Thursday, April 13

This is one of those days......

Lack of sleep? Worry about something? Too many thoughts running in my mind? Celestial formation not in tune? Pre-menstrual syndrome?

This is one of those days when a lot of things doesn't seem right. My head is hurting, a migraine brewing, my eyes heavy, my mood - simply blah. Just finished a cup of milo while chatting to a colleague - which should've helped but not, want to grab a cup of capuccino but think about what that would do to my stomach.

I have my headphone blasting Gwen Stefani - Hollaback girl. Just anything to keep my spirit floating. But a crash is looming. Several laps in a pool would do a lot of good, I believe, but when? How? Where? Not bound to office with lots of things to finish up before tomorrow's holiday like this. Already thought of going home with works to do in the weekend. Not fun. Definitely not.

Been wanting to take my eldest to see Ice Age2 in the cinema. Come to think of it, she has never been to a cinema before. And been wanting to have my hair a new hair cut. Been wanting to go to spa and have a full body massage - with incense burning, dimmed light, soft music of water running. HAH! Been wanting to have glorius sex with my hubby without interruption and total abandon. Yeah... right.

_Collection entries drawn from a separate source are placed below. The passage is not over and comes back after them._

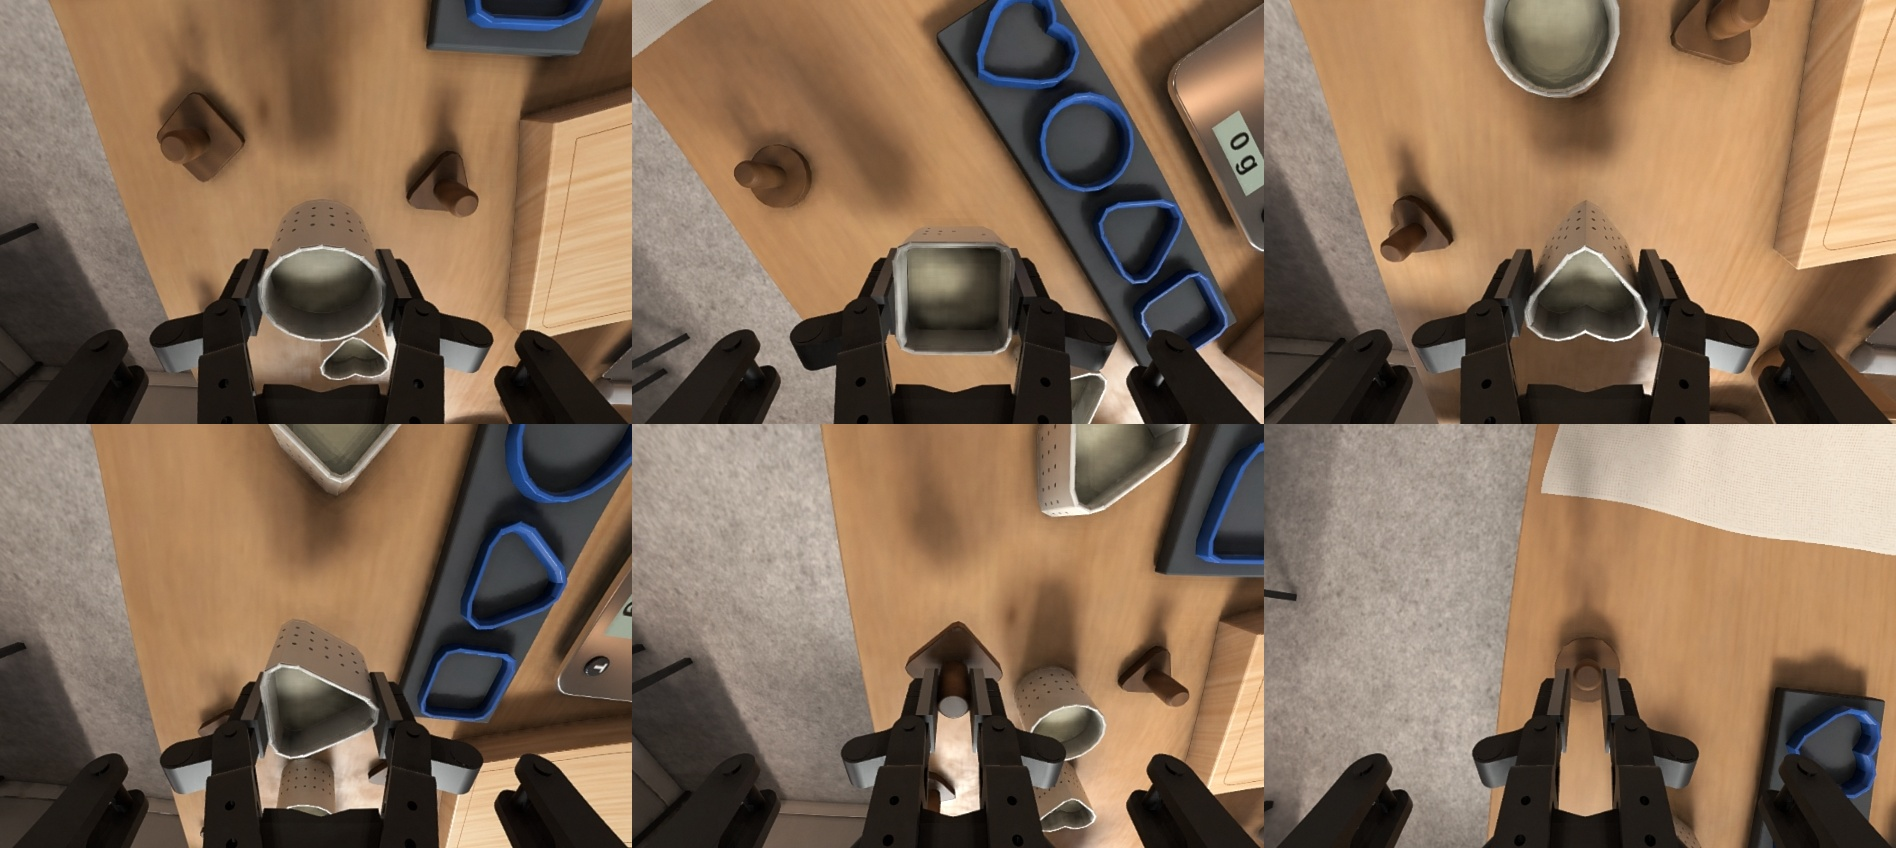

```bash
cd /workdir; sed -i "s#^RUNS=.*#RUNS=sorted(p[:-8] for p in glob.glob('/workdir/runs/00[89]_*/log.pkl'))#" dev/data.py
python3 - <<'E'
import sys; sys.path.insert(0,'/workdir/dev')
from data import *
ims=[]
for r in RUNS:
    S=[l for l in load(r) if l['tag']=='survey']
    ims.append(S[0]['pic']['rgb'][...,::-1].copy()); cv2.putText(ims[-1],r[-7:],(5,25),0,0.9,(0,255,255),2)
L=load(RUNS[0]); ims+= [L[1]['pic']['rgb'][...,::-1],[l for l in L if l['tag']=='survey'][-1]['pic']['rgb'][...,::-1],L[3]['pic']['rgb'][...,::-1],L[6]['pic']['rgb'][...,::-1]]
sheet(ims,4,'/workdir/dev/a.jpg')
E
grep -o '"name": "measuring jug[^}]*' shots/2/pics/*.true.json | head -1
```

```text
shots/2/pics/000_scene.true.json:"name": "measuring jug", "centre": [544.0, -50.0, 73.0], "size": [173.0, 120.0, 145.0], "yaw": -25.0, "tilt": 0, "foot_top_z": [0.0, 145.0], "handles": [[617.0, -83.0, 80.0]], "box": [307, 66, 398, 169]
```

I can go on and on and on and on with this and kill myself in the process.

STOP!

It's time to live, smile and (pretend to) be happy. NO MATTER WHAT.

Well, thanks, blog.

Wednesday, April 12

Jealousy - love or insecurity?

I just read this sentence moments ago: jealousy does not show how much we love someone but rather how insecure we are.

Is it?

Timed farewell

My aunt has cancer, and she is in the losing battle against it. For at least a month now, she has been lying in bed with oxygen mask and cathether. She no longer moves around and bed-ridden. Truth be told, her days are numbered.

I told her condition to my boss (ex-boss, that is), who is a doctor and has lost his father to cancer. He said that aren't we all gonna end someday? In a sense, people who is terminally ill, and whose end seems to be near, are lucky, he said. Their loved ones are prepared for their departure, and are given the chance to "finish up", to mend hard feelings, to apologize for past's wrong-doings, and plan for what's next, and so on. And the cycle of shock, anger, denial and acceptance / resignation can be fully experienced, in a relatively proper timing. Those who lost people they love without notice can be having far more harder time.

We will have our ends, someday. Perhaps it would be wise to not hurt anybody else's heart so that when death meets us without notice, those we leave behind would not have to mend broken things on our behalf.

If you love someone, say it, now. If you're sorry about something, say it, now. If you want to do something in your live, do it, now.

Today is a present. A gift. Don't throw it away.